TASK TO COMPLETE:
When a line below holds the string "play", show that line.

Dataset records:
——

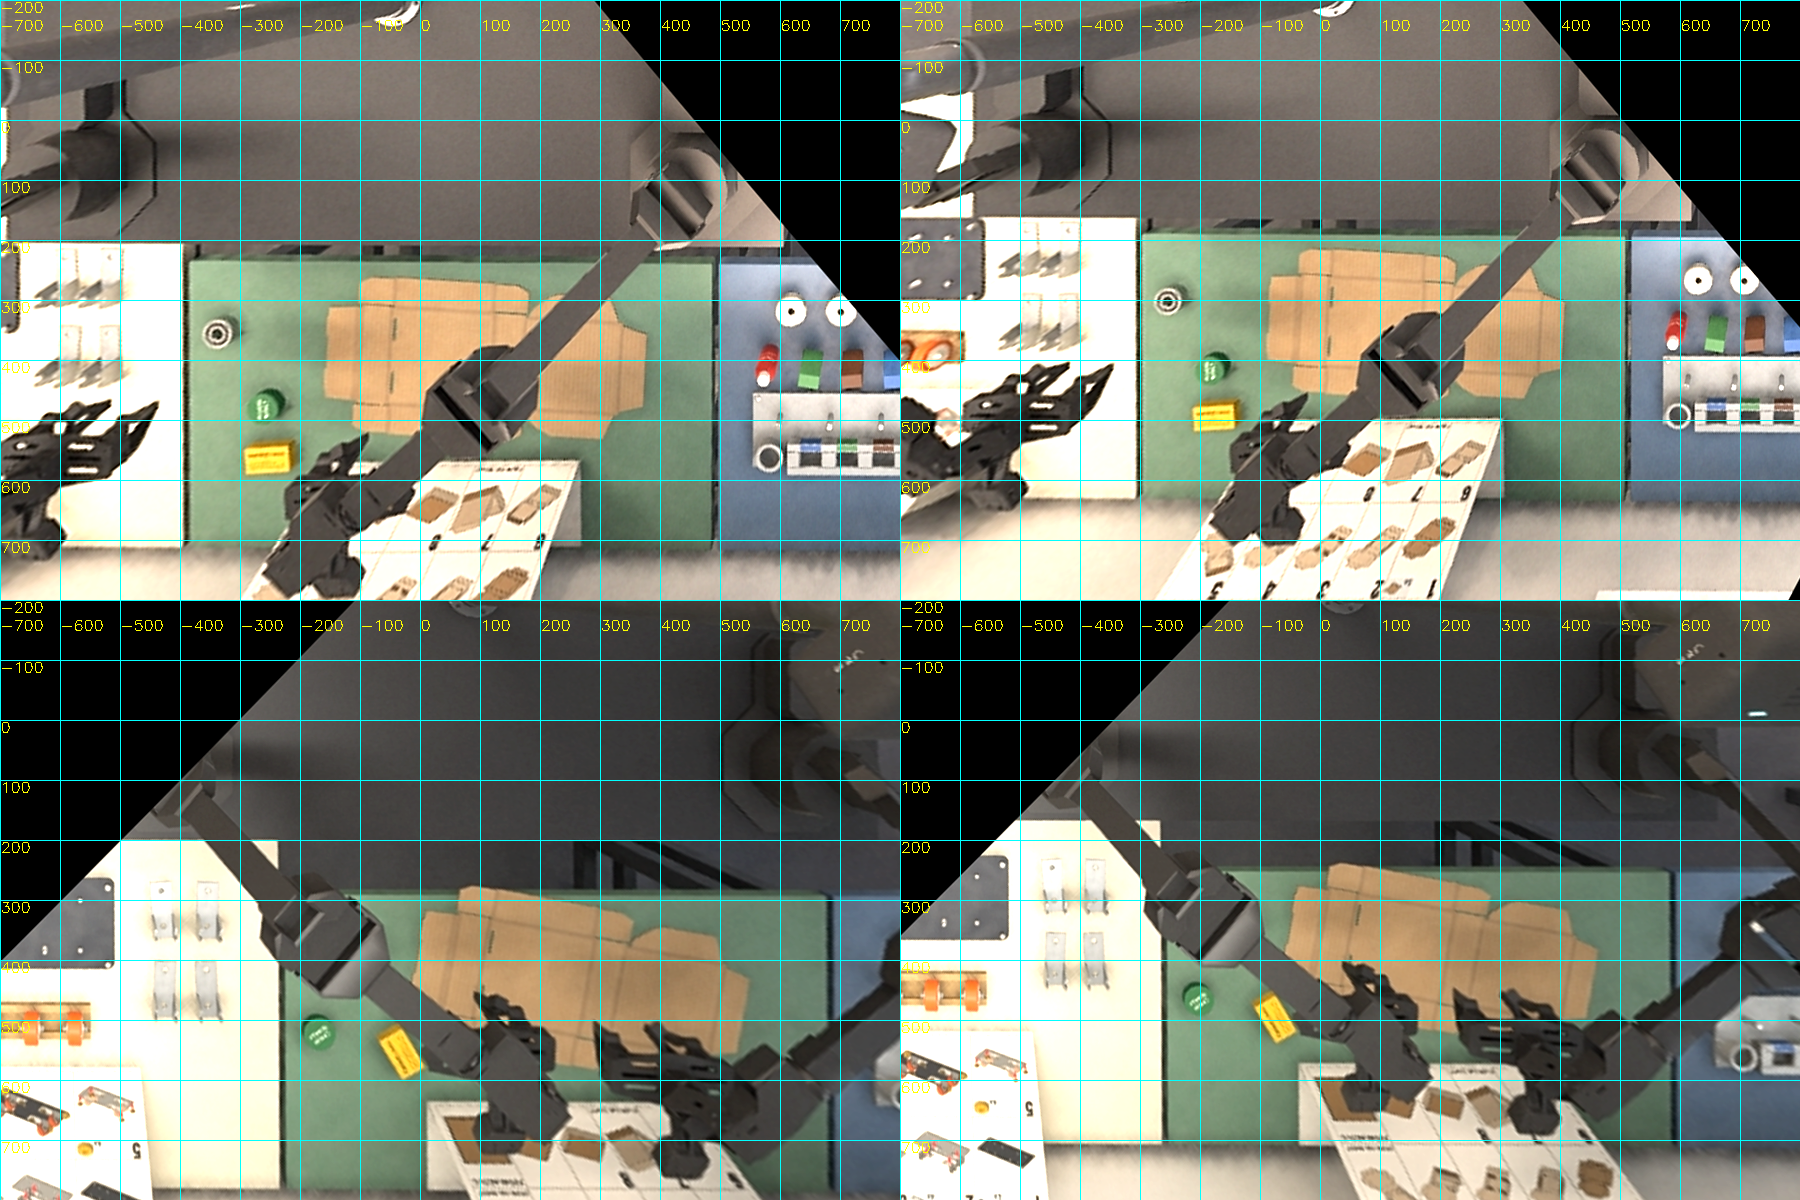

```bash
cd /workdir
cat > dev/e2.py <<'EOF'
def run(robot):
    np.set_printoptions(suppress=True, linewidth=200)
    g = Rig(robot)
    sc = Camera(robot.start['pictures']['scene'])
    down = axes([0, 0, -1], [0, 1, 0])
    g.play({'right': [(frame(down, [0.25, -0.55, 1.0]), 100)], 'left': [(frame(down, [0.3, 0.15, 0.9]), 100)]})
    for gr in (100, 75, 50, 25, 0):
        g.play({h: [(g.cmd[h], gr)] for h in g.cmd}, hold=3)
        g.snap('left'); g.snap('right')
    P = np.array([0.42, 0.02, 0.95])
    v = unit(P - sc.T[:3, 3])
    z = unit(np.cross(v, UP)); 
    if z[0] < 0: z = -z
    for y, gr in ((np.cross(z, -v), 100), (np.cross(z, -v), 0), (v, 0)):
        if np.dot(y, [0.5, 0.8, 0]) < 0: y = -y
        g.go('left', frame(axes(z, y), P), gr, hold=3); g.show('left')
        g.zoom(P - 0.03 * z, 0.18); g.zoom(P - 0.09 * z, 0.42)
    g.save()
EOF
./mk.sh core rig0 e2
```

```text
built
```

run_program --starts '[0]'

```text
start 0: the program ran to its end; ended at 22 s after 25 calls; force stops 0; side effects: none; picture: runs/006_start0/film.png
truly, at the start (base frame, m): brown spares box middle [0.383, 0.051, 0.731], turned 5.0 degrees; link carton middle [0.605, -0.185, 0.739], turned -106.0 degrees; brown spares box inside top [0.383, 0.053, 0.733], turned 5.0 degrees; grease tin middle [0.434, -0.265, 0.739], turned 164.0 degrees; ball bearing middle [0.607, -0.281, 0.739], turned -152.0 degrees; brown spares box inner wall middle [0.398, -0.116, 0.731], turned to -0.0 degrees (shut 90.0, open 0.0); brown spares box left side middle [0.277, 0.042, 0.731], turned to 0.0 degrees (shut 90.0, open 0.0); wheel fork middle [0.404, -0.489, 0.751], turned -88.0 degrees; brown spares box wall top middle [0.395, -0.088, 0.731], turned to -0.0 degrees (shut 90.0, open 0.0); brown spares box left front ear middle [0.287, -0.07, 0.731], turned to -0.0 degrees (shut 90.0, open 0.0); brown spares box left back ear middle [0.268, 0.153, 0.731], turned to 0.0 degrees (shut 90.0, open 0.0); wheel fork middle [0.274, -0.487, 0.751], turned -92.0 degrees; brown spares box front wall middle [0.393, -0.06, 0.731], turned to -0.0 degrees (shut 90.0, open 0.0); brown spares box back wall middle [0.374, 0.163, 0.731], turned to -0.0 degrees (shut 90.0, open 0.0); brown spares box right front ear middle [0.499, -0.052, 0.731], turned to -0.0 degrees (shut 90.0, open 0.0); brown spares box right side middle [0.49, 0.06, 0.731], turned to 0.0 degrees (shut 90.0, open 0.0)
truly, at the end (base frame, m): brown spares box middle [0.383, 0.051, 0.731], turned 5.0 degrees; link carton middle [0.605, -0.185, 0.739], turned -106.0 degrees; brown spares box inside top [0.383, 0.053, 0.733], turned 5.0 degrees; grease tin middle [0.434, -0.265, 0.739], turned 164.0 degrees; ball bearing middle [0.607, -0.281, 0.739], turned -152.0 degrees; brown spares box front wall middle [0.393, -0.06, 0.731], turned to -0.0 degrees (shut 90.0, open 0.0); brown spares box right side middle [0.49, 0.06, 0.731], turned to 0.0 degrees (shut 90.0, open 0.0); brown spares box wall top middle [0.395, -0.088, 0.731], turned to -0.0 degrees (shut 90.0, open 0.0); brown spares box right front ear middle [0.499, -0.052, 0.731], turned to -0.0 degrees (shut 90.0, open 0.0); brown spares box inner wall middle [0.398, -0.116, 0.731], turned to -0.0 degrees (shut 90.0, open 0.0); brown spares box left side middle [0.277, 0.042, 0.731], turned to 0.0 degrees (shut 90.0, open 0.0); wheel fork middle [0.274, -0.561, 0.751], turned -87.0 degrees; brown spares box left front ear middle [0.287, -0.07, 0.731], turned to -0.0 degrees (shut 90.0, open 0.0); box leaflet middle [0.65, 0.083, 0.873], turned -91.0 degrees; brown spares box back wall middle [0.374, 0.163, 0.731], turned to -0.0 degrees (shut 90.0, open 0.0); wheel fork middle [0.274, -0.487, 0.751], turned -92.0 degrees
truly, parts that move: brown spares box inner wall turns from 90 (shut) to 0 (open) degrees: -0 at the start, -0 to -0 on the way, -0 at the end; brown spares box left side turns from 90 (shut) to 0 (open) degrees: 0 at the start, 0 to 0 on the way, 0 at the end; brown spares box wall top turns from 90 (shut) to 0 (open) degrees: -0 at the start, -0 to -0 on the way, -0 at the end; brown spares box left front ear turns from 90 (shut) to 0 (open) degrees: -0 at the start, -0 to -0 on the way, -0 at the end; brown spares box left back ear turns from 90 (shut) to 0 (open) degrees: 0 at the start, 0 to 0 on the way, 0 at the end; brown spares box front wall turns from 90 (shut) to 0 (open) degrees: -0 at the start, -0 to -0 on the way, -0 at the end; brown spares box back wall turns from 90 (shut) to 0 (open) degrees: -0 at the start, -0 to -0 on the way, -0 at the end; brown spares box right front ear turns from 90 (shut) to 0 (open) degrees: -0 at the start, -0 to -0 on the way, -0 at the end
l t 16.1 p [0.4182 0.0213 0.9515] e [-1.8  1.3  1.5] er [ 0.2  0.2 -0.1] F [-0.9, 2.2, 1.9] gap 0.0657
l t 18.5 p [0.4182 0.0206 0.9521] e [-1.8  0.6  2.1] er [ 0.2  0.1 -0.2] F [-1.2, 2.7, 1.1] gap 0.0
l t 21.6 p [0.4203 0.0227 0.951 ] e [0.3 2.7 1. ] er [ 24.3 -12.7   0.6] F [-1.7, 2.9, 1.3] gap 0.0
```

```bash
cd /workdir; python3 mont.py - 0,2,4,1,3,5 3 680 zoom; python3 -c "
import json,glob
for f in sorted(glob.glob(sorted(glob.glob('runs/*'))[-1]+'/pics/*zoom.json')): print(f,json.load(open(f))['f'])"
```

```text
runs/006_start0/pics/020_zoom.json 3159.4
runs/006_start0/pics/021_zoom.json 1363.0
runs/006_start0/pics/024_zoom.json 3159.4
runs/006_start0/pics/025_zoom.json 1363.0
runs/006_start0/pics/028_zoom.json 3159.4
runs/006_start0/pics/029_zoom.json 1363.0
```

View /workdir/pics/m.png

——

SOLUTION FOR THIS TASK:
    g.play({'right': [(frame(down, [0.25, -0.55, 1.0]), 100)], 'left': [(frame(down, [0.3, 0.15, 0.9]), 100)]})
        g.play({h: [(g.cmd[h], gr)] for h in g.cmd}, hold=3)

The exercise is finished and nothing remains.